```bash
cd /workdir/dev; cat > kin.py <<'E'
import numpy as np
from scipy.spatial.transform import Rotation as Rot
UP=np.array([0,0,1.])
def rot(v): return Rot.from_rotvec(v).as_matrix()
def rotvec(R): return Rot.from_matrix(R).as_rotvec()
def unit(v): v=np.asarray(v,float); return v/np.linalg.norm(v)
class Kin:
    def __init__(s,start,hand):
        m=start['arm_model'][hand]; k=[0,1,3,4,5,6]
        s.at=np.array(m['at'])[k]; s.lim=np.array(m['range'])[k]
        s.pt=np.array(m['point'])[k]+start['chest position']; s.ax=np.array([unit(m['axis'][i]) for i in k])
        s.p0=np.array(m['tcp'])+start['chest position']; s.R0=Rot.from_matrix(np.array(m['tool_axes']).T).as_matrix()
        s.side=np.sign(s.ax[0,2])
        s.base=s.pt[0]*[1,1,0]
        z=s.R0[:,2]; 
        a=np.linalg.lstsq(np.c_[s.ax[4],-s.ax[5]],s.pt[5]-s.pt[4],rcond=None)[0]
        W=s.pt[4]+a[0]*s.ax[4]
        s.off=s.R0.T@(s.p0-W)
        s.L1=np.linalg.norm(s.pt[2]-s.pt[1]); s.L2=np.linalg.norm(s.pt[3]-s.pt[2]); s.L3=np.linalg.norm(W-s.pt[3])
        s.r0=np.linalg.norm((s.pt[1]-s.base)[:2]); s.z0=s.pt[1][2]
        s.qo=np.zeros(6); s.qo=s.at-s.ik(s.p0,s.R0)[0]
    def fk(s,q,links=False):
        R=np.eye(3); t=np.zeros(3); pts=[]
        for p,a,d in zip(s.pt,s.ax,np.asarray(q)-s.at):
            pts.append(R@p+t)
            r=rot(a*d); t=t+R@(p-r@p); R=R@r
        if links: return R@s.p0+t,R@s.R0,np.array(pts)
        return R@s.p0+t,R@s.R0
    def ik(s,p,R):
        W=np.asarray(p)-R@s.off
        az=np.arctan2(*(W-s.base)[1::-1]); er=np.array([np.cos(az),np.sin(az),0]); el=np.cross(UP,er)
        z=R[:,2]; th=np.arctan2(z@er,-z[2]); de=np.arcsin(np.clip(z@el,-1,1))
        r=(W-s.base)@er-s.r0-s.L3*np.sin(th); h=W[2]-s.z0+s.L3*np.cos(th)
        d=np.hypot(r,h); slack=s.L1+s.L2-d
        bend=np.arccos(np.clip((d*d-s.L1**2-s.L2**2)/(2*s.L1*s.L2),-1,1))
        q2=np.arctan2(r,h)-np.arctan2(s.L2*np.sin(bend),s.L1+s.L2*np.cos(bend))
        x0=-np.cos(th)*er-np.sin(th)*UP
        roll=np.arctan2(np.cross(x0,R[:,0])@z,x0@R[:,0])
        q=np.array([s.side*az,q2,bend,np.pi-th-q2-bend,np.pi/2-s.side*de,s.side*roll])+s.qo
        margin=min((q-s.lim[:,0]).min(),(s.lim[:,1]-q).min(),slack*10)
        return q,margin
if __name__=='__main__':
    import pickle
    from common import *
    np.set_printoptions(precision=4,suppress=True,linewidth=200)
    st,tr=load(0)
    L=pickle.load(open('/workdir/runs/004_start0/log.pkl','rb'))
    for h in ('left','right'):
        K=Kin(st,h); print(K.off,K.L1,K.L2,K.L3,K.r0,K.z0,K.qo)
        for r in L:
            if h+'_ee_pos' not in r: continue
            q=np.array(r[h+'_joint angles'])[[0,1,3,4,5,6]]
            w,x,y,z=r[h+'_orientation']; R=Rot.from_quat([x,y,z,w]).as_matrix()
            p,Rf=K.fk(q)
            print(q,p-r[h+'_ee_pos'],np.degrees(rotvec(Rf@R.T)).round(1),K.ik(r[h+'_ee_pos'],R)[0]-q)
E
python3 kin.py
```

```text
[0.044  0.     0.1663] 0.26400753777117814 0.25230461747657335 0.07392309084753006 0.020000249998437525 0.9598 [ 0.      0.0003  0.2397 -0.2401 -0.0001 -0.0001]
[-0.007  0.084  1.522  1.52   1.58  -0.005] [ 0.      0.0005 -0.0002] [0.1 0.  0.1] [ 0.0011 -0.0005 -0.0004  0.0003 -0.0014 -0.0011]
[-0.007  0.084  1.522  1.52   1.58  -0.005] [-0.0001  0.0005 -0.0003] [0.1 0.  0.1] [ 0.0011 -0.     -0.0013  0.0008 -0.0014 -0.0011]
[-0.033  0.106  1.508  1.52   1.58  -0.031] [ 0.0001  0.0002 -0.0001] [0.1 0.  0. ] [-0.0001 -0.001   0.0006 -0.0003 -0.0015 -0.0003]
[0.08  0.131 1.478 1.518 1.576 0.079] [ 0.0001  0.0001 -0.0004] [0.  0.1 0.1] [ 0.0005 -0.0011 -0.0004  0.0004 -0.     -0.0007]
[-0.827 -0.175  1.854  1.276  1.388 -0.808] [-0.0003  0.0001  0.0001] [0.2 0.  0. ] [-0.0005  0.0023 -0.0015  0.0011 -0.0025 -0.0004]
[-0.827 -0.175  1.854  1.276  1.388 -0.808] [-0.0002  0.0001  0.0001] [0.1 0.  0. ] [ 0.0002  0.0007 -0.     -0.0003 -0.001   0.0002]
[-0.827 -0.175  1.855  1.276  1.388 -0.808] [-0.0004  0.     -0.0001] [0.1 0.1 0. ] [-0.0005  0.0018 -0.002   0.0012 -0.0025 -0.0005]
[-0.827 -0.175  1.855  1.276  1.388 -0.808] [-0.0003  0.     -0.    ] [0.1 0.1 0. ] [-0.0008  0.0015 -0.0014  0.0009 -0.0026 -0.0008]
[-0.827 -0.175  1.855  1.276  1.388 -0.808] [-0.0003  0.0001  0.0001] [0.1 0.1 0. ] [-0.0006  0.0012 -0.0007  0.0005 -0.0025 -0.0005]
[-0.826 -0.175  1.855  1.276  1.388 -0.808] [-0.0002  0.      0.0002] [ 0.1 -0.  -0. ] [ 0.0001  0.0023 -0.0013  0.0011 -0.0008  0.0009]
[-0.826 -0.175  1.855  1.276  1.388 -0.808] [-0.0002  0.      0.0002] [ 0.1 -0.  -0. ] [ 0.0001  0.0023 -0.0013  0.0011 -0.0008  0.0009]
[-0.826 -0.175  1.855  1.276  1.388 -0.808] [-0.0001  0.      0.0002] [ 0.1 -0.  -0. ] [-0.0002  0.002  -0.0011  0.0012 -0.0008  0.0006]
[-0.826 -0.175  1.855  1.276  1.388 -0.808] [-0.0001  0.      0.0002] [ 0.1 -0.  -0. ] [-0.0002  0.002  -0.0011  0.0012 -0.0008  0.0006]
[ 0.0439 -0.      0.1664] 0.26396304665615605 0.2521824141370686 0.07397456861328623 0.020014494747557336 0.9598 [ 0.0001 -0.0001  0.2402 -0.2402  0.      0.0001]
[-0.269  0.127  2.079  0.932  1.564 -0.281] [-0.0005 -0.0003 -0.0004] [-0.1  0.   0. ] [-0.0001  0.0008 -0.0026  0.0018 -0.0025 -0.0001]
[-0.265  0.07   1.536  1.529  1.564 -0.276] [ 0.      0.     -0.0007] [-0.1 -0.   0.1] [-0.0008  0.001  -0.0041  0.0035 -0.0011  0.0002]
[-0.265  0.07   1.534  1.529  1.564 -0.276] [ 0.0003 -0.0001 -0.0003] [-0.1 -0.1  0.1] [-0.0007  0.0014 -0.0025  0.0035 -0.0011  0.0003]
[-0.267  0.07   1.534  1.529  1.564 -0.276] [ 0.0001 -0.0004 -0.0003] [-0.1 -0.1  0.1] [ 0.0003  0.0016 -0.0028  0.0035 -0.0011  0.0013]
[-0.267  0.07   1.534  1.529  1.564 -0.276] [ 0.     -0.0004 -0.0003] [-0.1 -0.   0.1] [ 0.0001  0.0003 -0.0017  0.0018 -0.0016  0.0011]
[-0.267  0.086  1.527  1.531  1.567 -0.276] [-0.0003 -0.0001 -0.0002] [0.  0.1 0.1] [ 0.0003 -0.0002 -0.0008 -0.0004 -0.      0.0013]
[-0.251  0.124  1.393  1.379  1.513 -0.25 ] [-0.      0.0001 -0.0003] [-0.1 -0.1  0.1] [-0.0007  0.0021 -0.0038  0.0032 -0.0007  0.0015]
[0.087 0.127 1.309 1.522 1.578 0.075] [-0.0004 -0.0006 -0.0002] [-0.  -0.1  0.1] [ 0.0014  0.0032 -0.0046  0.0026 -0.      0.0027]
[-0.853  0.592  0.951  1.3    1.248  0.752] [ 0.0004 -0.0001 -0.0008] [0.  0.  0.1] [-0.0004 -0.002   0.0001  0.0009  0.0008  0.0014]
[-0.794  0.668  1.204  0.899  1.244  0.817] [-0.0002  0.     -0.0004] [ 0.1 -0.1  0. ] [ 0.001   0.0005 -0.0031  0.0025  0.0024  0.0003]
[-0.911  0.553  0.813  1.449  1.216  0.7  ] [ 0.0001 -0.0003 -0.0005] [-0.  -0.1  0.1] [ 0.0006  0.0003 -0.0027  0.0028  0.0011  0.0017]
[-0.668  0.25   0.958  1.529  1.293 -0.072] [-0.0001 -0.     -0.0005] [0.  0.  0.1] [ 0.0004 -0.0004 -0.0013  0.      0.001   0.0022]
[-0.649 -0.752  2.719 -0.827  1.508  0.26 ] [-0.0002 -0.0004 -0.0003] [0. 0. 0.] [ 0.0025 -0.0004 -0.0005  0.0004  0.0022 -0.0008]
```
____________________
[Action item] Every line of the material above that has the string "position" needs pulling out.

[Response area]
        s.pt=np.array(m['point'])[k]+start['chest position']; s.ax=np.array([unit(m['axis'][i]) for i in k])
        s.p0=np.array(m['tcp'])+start['chest position']; s.R0=Rot.from_matrix(np.array(m['tool_axes']).T).as_matrix()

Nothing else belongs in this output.